Perhaps this group of friends has one of the craziest ideas, ever. In June 2013, Bryan Chan and four other colleagues from Stanford University decided to release a helium-filled weather balloon 98,000 feet high not far from the Grand Canyon in Arizona with a camera and a GPS attached; unfortunately, their initial plan failed when they lost track of the phone/GPS signal as it crushed on the ground. Calling it a lost cause, their GoPro was no longer found.
The group of five students took approximately four months to prepare to record a perfect GoPro shot of Arizona. The fun project begins when they created and launched the balloon equipped with a GoPro. To easily determine the balloon's position, they attached a smartphone GPS, which, at that time, was only limited to 60,000 feet range. They calculated and estimated the gadget's possible landing place and utilize the phone to retrieve.

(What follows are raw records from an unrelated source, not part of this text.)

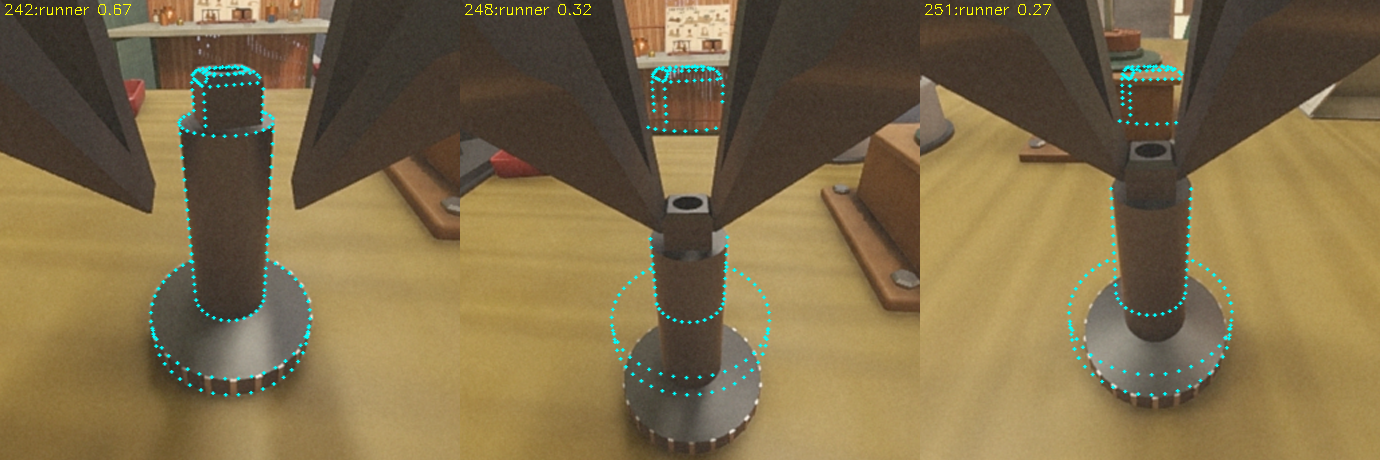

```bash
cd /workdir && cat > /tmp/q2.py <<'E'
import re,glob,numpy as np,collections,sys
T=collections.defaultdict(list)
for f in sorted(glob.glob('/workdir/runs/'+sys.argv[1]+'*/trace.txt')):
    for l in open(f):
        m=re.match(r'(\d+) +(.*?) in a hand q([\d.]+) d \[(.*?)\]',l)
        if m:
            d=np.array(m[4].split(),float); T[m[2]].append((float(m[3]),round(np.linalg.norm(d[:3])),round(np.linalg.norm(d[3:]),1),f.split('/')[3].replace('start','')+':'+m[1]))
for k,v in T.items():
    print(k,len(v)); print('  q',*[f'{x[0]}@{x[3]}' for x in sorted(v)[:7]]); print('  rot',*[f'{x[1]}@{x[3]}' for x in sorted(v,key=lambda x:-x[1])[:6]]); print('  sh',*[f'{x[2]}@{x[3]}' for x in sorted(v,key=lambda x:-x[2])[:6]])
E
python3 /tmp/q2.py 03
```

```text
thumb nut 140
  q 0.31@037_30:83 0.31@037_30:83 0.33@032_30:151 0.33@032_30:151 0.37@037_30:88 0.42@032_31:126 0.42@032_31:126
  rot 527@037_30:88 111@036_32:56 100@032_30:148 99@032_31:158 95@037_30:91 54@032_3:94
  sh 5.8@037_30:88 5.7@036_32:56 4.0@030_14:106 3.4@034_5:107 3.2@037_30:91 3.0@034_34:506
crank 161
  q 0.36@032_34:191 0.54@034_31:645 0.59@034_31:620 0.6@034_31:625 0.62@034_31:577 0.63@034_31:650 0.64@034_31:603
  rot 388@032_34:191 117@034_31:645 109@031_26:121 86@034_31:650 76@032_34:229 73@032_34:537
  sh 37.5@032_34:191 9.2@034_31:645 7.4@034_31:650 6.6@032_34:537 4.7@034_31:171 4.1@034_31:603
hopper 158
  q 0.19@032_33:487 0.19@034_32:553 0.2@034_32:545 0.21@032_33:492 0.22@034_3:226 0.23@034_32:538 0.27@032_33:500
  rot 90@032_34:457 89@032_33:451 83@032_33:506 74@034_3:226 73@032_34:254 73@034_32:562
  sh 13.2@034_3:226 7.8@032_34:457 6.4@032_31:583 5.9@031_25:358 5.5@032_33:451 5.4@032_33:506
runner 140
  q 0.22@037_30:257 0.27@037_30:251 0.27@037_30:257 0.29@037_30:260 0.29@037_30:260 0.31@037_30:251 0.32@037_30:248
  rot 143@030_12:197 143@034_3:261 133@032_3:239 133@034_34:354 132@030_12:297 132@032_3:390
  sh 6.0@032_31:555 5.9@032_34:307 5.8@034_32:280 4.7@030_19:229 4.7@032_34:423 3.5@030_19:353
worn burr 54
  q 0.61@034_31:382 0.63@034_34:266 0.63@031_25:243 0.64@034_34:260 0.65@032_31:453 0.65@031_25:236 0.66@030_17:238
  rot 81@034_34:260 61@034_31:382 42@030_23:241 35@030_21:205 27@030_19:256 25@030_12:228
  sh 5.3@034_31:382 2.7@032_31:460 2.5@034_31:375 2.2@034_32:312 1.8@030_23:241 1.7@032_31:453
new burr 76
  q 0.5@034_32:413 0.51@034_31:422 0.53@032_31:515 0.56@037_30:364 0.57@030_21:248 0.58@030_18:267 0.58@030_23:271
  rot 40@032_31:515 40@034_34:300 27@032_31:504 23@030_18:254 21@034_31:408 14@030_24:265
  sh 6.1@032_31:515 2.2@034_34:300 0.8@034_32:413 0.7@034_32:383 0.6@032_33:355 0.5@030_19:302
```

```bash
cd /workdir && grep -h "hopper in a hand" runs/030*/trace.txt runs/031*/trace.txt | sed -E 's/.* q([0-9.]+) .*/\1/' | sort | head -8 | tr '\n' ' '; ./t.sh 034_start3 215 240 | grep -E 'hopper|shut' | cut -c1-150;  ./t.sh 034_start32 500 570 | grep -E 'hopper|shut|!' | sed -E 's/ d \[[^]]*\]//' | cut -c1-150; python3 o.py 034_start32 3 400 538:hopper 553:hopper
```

"We used a GPS on a smartphone to continuously log the phone's location on its memory card. The standard GPS receiver these days can track your phone well above 100,000 ft... The phone was projected to land in an area with cell coverage. The problem was that the coverage map we were relying on (looking at you, AT&T) was not accurate, so the phone never got signal as it came back to Earth, and we never heard from it," Chan said in a Reddit post.
Far from the expected landing, the device fell 50 miles away. But just as spectacular as the footages retrieved, the story ended happily when a woman, who happened to be working at AT&T, was hiking near the site came across the devices in the dirt more than two years after.
The woman took the devices in the store and identified the SIM card's owner. The phone, camera, and photos and videos were returned a few weeks later. The video's one hour and 38 minutes flight before sitting in the dust can be viewed on Youtube.